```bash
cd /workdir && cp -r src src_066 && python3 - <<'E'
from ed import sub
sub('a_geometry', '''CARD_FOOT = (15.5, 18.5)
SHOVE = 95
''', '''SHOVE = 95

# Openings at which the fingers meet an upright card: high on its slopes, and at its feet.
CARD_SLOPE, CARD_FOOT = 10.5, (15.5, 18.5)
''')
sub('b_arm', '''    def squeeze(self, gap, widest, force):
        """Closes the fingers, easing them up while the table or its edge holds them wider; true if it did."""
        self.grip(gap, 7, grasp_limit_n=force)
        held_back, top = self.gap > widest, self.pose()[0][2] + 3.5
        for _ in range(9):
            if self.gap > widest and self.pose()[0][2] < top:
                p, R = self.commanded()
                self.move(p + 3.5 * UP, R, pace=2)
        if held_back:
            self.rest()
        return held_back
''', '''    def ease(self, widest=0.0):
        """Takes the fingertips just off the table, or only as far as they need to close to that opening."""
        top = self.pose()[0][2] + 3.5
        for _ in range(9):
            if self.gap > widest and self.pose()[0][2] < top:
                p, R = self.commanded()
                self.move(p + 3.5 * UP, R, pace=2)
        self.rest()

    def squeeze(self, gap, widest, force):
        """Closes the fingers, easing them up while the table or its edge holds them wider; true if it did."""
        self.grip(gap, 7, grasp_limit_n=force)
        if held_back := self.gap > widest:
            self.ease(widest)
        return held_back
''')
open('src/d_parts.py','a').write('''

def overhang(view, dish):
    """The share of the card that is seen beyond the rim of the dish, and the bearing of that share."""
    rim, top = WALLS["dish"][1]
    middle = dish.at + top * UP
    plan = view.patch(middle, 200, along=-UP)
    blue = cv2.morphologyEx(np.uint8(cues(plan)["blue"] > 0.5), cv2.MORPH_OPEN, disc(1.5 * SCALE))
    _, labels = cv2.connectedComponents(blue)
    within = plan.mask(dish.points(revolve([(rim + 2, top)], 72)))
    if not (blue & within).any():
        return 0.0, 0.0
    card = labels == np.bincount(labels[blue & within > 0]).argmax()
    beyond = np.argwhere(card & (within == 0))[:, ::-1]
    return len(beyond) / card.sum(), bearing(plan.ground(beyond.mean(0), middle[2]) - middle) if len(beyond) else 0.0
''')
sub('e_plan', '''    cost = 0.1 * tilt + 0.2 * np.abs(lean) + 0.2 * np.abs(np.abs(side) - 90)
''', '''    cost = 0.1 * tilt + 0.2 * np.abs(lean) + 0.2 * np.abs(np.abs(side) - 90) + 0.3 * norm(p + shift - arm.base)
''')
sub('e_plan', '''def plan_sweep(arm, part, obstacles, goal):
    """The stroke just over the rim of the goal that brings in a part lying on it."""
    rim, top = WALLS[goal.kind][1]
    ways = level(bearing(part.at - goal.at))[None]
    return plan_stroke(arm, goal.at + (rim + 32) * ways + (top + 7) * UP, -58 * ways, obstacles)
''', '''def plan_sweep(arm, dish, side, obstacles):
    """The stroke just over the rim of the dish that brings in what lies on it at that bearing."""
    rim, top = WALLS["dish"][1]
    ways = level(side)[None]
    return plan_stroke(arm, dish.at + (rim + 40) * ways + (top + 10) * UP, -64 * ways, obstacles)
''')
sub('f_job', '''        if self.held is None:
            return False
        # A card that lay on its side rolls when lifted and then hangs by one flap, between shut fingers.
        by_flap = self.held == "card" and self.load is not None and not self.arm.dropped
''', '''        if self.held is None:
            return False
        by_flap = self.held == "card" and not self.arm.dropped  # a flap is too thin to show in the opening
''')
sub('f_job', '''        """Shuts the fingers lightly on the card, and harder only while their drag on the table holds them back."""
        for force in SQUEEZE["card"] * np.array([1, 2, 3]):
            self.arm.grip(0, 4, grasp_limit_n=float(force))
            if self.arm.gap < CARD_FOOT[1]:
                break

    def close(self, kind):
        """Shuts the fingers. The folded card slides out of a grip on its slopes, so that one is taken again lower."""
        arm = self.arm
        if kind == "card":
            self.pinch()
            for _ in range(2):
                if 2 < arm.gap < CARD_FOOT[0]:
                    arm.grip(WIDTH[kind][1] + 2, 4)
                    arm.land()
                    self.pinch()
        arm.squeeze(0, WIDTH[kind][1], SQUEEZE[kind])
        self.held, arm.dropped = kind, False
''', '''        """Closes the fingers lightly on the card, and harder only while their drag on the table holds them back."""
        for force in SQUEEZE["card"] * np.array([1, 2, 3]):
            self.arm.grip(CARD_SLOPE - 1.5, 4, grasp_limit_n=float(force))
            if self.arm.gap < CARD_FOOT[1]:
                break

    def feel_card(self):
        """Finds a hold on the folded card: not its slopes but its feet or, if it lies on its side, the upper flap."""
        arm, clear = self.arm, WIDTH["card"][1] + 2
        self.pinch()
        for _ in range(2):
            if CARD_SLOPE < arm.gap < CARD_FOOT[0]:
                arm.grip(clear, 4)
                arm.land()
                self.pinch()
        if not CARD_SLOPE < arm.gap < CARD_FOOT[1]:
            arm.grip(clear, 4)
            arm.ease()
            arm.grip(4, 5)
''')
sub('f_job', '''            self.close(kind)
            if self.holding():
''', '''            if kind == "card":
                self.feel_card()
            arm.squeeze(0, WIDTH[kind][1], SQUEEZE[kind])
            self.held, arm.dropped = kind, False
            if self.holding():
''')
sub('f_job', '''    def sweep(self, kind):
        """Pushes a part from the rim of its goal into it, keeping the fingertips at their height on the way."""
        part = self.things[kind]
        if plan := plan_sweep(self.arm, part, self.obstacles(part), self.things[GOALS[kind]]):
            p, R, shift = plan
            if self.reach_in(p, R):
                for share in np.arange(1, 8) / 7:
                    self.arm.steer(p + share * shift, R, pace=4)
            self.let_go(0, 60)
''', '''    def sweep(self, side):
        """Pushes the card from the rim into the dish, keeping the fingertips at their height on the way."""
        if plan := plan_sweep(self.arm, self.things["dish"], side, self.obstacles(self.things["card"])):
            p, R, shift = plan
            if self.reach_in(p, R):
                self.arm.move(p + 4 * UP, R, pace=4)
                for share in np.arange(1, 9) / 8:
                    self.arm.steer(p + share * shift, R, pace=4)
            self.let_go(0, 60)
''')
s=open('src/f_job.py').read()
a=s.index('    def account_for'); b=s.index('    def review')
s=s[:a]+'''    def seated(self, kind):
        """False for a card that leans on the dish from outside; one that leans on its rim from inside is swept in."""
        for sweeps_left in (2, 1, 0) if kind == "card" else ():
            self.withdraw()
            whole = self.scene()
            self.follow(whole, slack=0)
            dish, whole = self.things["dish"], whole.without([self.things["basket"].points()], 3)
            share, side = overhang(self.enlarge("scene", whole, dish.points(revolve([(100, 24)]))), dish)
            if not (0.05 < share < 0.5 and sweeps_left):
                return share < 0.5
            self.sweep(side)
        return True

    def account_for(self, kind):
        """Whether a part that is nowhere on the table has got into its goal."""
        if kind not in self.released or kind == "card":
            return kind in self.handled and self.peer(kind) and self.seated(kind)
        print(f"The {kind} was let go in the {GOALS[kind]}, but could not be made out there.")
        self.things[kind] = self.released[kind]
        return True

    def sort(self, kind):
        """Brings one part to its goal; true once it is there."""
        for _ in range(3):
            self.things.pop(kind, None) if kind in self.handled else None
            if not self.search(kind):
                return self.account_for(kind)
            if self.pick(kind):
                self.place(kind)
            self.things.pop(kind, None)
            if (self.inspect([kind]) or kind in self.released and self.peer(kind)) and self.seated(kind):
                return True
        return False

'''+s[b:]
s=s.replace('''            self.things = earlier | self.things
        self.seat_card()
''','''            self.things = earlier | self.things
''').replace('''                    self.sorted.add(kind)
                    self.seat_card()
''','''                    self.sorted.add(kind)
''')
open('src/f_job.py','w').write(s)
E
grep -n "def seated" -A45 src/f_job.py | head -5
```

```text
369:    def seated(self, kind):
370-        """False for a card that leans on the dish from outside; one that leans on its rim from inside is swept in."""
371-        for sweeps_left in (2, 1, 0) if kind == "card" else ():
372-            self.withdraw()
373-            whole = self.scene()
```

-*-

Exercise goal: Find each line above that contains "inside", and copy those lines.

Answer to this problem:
        """False for a card that leans on the dish from outside; one that leans on its rim from inside is swept in."""
370-        """False for a card that leans on the dish from outside; one that leans on its rim from inside is swept in."""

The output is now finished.